Saturday, March 21, 2009

"Compiling"

I don't know if I have a style.

When I was college, I definitely had a style. Anyone could pick out my pots.
I have one surviving piece from that time. (Not the jar on the left, by the way) It was the first cup I ever threw. Nothing special, just a handle-less brown-glazed cup with incised marks around the body. Nice little trimmed foot. (I love trimming.)

But there was an enormous gap between then and the time I picked up clay once again-- a whole lifetime, nearly.

Since then, I have been bombarded with information and influences. Workshops, publications, museum displays, shows, other clay artists.

Everything goes into the hopper and gets stirred and sifted, rolled out and baked.

Sorta like when I was taking Fortran.


You took Fortran?
Yes. It was the first computer class I ever took.

What? What an awful way to start!
I know!

How did you do it?
I don't know.

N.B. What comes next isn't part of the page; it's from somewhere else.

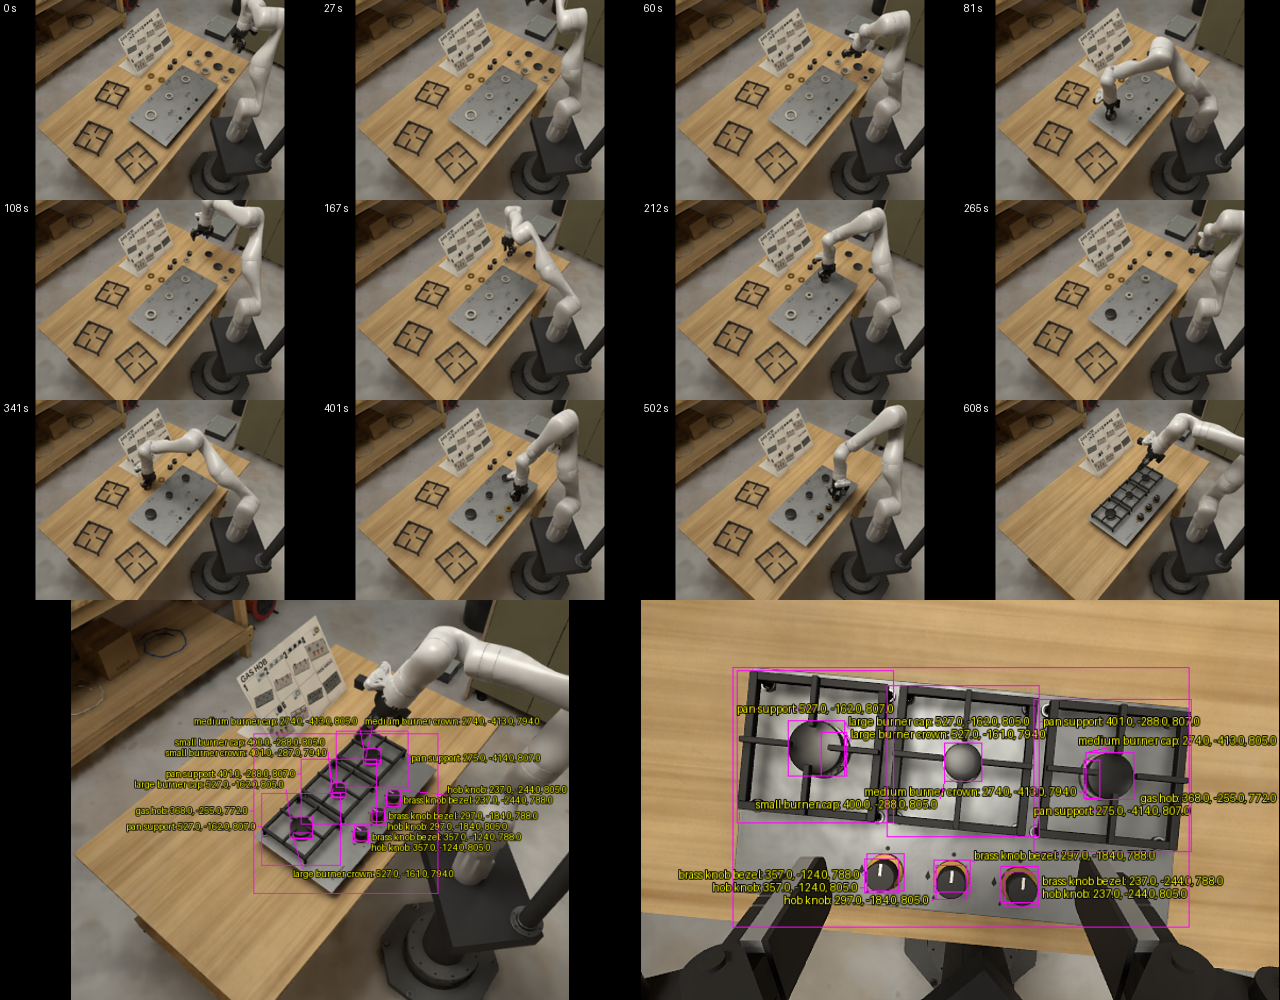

I made an A, though--my one college credit in computer science.

WHY did you do it?
Because when I was in college, I wanted to take computer classes and I was told that I needed to have all kinds of math first. (I hated math, although I did pass a required college algebra class pretty easily.)

The computer classes were in the Science Department and it was a very exclusive thing. They had a death lock on who could enter them. I was given a list of all the math classes I would need to take before I could even think of getting into the beginning class. So, I gave it a pass. Turns out I was a natural for programming. They should have looked at my language capabilities. But then, at that time, all things computer were within the purview of the engineering types.

Much later when I took Fortran, I would write code, poke it into the (then) clunky computer and wait........the computer would make all kinds of rather charming noises (I like to think of it as little mice feet running all over the 'pins'.)

The monitor would display the message: "Compiling" while it crunched away.

That's the way I feel when I'm in these in-between, sensory-overload periods......I feel like I should have "Compiling" running in a light-banner across my forehead.

It becomes a quiet mulling of ideas, a mental doodle, a continual, winding sojourn through your own mind-forest.

Sometimes I fear it because of the inactivity. I punch myself in the ribs and think, "I shouldn't be doing this, I should be out there in the studio working." But the worst thought is, "What if I can't create anymore. What if the well just runs dry and there's no more."

It's like being an opera tenor. Their voices are so fragile that at any time, any place, they could lose it all--the voice could go, never to be recaptured. All over.

Creativity for me is not a smooth track, a steadily flowing river. It is torrent and and stillness; raging flood and and draught.

Intellectually, I know the quiet is just as important as the intensity of working. But the quiet still worries me. I feel guilty within it-- like I'm playing hokey. Am I just being creatively lazy?

That's when I need to go out and clean the studio. Or read Ceramics Monthly. Or write about it in my blog.

3 comments:

klineola said...

I like your metaphor of ideas being treated as bread! Maybe a sourdough? Rising? I think we all have those dark fears of the well running dry, but it's just the state of your mind, don't you think? I know that just stepping across the threshhold of the studio door is more than half the battle, maybe a little more. The key for me is to keep the decks cleared and the distractions to a minimum. And have plenty of clay ready.

Being an engineering student for three years, I remember the days of fortran, kobal(sp?), etc. I remember having to go across campus to get my 'printout'. Ha, those are just distant dreams now.

;-)

Anonymous said...

i think when i let on that my first college computer course was fortran, i'm showing my age. i took it and didn't touch another computer til 1986.

Clay and Fiber Artist said...

Hey, Michael and Jim,

Nice to know there are fellow sufferers who found clay. heh

In a way, I enjoyed programming--it had the same appeal as the locked room puzzles like the Yellow Room, Vermilion Room, Myst and the next generation of Myst, which I can't remember the name of right now.